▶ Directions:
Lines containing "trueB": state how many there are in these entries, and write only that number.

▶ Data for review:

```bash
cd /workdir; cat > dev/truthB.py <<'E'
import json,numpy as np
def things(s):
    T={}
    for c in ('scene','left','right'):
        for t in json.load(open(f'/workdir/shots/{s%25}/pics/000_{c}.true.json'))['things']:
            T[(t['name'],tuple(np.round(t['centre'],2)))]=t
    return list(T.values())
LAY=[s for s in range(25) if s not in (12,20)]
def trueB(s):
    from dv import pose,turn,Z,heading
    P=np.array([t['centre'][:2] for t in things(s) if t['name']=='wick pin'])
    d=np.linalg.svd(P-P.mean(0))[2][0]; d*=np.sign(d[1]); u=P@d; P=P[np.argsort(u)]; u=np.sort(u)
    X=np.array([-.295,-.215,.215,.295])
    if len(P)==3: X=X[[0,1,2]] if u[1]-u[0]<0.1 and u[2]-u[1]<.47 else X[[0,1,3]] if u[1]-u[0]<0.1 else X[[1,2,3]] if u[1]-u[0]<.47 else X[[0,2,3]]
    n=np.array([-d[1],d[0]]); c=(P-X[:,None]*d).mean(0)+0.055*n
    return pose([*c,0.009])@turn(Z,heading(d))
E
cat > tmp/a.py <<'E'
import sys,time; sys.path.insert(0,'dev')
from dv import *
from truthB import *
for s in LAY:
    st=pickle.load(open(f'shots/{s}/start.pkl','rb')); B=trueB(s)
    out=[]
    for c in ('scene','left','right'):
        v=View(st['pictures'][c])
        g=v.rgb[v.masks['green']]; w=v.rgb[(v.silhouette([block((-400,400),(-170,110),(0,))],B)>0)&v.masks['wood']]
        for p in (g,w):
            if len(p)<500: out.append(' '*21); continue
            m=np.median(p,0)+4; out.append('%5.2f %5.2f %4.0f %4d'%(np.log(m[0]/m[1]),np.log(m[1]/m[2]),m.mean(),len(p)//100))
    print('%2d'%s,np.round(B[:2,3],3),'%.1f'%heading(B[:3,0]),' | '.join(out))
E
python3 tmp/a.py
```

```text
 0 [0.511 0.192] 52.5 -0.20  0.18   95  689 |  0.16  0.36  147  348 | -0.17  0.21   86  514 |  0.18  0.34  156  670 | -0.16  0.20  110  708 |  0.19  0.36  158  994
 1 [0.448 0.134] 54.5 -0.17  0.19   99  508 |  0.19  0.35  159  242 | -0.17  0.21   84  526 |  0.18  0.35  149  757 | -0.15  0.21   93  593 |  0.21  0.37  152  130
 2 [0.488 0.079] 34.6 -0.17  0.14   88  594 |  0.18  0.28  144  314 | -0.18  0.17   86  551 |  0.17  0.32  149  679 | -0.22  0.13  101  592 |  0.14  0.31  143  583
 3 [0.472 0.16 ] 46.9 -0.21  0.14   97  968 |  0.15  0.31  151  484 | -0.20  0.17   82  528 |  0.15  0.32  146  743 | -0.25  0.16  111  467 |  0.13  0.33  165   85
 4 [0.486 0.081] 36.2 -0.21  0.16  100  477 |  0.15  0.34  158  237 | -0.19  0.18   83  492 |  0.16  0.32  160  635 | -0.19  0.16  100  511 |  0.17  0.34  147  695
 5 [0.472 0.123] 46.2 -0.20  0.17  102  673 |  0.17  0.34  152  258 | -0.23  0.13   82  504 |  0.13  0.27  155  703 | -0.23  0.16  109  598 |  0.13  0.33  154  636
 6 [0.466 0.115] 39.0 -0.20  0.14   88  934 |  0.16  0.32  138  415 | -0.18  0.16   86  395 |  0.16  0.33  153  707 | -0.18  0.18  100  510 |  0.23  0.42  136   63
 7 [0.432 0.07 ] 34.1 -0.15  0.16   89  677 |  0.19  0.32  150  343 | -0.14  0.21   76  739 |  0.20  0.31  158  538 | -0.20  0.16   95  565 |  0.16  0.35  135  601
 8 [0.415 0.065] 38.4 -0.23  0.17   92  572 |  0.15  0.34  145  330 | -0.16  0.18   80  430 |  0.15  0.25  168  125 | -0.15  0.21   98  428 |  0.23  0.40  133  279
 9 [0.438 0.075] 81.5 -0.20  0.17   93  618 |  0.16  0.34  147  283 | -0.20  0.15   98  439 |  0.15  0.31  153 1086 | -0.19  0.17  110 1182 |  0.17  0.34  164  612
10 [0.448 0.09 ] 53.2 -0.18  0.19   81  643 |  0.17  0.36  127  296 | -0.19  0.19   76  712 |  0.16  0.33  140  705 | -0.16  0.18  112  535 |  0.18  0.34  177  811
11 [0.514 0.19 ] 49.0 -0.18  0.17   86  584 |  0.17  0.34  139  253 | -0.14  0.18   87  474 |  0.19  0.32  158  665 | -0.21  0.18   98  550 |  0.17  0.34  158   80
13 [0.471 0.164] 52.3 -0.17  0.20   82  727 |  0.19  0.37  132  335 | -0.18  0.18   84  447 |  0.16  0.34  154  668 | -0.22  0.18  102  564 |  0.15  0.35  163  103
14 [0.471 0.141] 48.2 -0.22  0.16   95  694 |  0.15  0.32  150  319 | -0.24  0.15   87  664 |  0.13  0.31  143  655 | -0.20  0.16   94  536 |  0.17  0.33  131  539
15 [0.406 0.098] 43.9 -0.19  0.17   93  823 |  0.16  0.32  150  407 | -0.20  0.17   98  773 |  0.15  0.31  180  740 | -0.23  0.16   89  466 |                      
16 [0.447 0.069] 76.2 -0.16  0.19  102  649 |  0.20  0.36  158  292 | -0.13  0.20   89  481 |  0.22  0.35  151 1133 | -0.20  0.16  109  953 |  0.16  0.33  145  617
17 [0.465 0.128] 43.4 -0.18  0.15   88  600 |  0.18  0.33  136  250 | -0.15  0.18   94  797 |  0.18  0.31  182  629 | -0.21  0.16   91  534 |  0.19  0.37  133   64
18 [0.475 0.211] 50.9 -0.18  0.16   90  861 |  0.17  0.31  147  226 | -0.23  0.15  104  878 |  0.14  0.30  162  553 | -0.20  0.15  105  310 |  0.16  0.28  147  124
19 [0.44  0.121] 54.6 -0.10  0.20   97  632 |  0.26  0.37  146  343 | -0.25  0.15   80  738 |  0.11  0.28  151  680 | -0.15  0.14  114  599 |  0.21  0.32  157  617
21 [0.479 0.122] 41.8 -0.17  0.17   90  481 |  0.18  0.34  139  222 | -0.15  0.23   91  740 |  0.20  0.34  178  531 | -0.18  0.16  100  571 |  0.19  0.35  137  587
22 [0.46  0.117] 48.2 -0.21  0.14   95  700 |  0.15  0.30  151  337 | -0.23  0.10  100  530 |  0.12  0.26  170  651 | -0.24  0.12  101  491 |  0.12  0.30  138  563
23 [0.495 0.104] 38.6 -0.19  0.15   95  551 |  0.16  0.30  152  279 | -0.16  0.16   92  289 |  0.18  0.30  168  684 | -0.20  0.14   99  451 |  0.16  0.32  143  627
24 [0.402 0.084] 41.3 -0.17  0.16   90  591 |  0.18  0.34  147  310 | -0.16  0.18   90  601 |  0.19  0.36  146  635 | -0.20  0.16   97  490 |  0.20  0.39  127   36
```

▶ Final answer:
2